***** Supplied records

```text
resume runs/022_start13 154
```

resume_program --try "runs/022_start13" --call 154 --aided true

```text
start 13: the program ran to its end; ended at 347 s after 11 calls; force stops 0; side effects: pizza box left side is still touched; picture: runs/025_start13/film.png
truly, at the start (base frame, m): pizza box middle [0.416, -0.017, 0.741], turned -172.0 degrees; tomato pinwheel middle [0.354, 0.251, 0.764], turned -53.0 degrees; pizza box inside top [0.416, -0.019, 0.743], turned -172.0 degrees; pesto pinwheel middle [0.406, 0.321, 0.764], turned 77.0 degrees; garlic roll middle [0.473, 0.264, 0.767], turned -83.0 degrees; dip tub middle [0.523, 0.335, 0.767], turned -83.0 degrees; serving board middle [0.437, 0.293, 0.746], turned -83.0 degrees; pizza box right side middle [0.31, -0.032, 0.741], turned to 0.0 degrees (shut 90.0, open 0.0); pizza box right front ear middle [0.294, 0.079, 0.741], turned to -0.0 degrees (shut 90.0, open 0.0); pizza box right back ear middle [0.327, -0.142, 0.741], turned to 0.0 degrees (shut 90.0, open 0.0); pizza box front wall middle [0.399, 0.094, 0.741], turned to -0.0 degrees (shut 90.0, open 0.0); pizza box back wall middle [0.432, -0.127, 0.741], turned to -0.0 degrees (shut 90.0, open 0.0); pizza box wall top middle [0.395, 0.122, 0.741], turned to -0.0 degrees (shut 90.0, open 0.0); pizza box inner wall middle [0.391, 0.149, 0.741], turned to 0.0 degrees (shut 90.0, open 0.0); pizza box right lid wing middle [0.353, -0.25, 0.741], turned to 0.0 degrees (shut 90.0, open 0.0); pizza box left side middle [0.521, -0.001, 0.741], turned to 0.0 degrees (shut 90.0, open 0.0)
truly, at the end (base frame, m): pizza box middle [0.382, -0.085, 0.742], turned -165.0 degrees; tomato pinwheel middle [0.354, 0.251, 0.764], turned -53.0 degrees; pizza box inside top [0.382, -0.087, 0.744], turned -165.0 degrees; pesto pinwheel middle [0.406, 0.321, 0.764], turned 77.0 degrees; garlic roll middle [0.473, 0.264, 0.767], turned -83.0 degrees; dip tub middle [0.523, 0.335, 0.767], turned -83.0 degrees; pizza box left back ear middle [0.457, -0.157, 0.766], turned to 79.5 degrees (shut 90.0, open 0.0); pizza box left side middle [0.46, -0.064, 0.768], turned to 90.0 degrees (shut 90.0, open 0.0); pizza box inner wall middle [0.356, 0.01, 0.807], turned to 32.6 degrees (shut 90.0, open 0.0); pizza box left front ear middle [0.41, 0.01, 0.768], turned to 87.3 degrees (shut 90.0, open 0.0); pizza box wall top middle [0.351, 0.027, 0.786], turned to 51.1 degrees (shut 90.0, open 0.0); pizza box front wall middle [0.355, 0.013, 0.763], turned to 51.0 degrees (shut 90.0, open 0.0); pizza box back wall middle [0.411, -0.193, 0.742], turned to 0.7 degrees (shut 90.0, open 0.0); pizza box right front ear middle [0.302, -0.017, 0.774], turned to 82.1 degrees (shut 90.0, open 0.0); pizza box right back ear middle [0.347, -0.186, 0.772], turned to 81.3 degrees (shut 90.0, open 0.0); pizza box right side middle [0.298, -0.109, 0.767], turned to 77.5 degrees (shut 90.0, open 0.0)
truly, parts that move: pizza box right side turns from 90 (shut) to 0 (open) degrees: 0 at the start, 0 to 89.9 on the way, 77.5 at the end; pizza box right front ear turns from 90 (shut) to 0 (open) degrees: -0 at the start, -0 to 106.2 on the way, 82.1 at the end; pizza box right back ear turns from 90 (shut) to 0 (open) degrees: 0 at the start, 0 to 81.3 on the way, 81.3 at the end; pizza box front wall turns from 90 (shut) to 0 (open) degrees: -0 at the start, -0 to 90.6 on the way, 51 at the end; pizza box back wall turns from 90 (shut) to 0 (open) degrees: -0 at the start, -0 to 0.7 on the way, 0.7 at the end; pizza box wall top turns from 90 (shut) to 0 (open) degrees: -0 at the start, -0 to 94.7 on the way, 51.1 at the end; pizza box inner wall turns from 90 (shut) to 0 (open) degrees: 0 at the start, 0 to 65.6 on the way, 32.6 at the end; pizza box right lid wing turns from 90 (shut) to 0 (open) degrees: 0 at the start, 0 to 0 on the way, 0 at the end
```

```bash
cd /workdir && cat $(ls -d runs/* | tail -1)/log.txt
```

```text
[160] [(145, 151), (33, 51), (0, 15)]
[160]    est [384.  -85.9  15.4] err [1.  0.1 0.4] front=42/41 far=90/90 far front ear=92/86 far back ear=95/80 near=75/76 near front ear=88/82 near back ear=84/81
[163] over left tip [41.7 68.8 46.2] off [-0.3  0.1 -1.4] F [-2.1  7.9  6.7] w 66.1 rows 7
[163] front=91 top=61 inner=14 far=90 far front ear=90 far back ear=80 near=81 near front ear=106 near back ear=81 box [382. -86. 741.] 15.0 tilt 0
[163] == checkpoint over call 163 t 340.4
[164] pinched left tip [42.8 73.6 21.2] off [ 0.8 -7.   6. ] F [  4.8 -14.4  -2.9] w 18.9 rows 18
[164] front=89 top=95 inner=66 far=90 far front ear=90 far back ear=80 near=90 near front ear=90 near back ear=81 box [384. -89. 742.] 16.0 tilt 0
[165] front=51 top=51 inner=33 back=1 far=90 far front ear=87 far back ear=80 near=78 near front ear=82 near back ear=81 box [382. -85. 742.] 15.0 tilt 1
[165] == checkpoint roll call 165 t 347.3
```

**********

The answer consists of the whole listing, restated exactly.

```text
resume runs/022_start13 154
```

resume_program --try "runs/022_start13" --call 154 --aided true

```text
start 13: the program ran to its end; ended at 347 s after 11 calls; force stops 0; side effects: pizza box left side is still touched; picture: runs/025_start13/film.png
truly, at the start (base frame, m): pizza box middle [0.416, -0.017, 0.741], turned -172.0 degrees; tomato pinwheel middle [0.354, 0.251, 0.764], turned -53.0 degrees; pizza box inside top [0.416, -0.019, 0.743], turned -172.0 degrees; pesto pinwheel middle [0.406, 0.321, 0.764], turned 77.0 degrees; garlic roll middle [0.473, 0.264, 0.767], turned -83.0 degrees; dip tub middle [0.523, 0.335, 0.767], turned -83.0 degrees; serving board middle [0.437, 0.293, 0.746], turned -83.0 degrees; pizza box right side middle [0.31, -0.032, 0.741], turned to 0.0 degrees (shut 90.0, open 0.0); pizza box right front ear middle [0.294, 0.079, 0.741], turned to -0.0 degrees (shut 90.0, open 0.0); pizza box right back ear middle [0.327, -0.142, 0.741], turned to 0.0 degrees (shut 90.0, open 0.0); pizza box front wall middle [0.399, 0.094, 0.741], turned to -0.0 degrees (shut 90.0, open 0.0); pizza box back wall middle [0.432, -0.127, 0.741], turned to -0.0 degrees (shut 90.0, open 0.0); pizza box wall top middle [0.395, 0.122, 0.741], turned to -0.0 degrees (shut 90.0, open 0.0); pizza box inner wall middle [0.391, 0.149, 0.741], turned to 0.0 degrees (shut 90.0, open 0.0); pizza box right lid wing middle [0.353, -0.25, 0.741], turned to 0.0 degrees (shut 90.0, open 0.0); pizza box left side middle [0.521, -0.001, 0.741], turned to 0.0 degrees (shut 90.0, open 0.0)
truly, at the end (base frame, m): pizza box middle [0.382, -0.085, 0.742], turned -165.0 degrees; tomato pinwheel middle [0.354, 0.251, 0.764], turned -53.0 degrees; pizza box inside top [0.382, -0.087, 0.744], turned -165.0 degrees; pesto pinwheel middle [0.406, 0.321, 0.764], turned 77.0 degrees; garlic roll middle [0.473, 0.264, 0.767], turned -83.0 degrees; dip tub middle [0.523, 0.335, 0.767], turned -83.0 degrees; pizza box left back ear middle [0.457, -0.157, 0.766], turned to 79.5 degrees (shut 90.0, open 0.0); pizza box left side middle [0.46, -0.064, 0.768], turned to 90.0 degrees (shut 90.0, open 0.0); pizza box inner wall middle [0.356, 0.01, 0.807], turned to 32.6 degrees (shut 90.0, open 0.0); pizza box left front ear middle [0.41, 0.01, 0.768], turned to 87.3 degrees (shut 90.0, open 0.0); pizza box wall top middle [0.351, 0.027, 0.786], turned to 51.1 degrees (shut 90.0, open 0.0); pizza box front wall middle [0.355, 0.013, 0.763], turned to 51.0 degrees (shut 90.0, open 0.0); pizza box back wall middle [0.411, -0.193, 0.742], turned to 0.7 degrees (shut 90.0, open 0.0); pizza box right front ear middle [0.302, -0.017, 0.774], turned to 82.1 degrees (shut 90.0, open 0.0); pizza box right back ear middle [0.347, -0.186, 0.772], turned to 81.3 degrees (shut 90.0, open 0.0); pizza box right side middle [0.298, -0.109, 0.767], turned to 77.5 degrees (shut 90.0, open 0.0)
truly, parts that move: pizza box right side turns from 90 (shut) to 0 (open) degrees: 0 at the start, 0 to 89.9 on the way, 77.5 at the end; pizza box right front ear turns from 90 (shut) to 0 (open) degrees: -0 at the start, -0 to 106.2 on the way, 82.1 at the end; pizza box right back ear turns from 90 (shut) to 0 (open) degrees: 0 at the start, 0 to 81.3 on the way, 81.3 at the end; pizza box front wall turns from 90 (shut) to 0 (open) degrees: -0 at the start, -0 to 90.6 on the way, 51 at the end; pizza box back wall turns from 90 (shut) to 0 (open) degrees: -0 at the start, -0 to 0.7 on the way, 0.7 at the end; pizza box wall top turns from 90 (shut) to 0 (open) degrees: -0 at the start, -0 to 94.7 on the way, 51.1 at the end; pizza box inner wall turns from 90 (shut) to 0 (open) degrees: 0 at the start, 0 to 65.6 on the way, 32.6 at the end; pizza box right lid wing turns from 90 (shut) to 0 (open) degrees: 0 at the start, 0 to 0 on the way, 0 at the end
```

```bash
cd /workdir && cat $(ls -d runs/* | tail -1)/log.txt
```

```text
[160] [(145, 151), (33, 51), (0, 15)]
[160]    est [384.  -85.9  15.4] err [1.  0.1 0.4] front=42/41 far=90/90 far front ear=92/86 far back ear=95/80 near=75/76 near front ear=88/82 near back ear=84/81
[163] over left tip [41.7 68.8 46.2] off [-0.3  0.1 -1.4] F [-2.1  7.9  6.7] w 66.1 rows 7
[163] front=91 top=61 inner=14 far=90 far front ear=90 far back ear=80 near=81 near front ear=106 near back ear=81 box [382. -86. 741.] 15.0 tilt 0
[163] == checkpoint over call 163 t 340.4
[164] pinched left tip [42.8 73.6 21.2] off [ 0.8 -7.   6. ] F [  4.8 -14.4  -2.9] w 18.9 rows 18
[164] front=89 top=95 inner=66 far=90 far front ear=90 far back ear=80 near=90 near front ear=90 near back ear=81 box [384. -89. 742.] 16.0 tilt 0
[165] front=51 top=51 inner=33 back=1 far=90 far front ear=87 far back ear=80 near=78 near front ear=82 near back ear=81 box [382. -85. 742.] 15.0 tilt 1
[165] == checkpoint roll call 165 t 347.3
```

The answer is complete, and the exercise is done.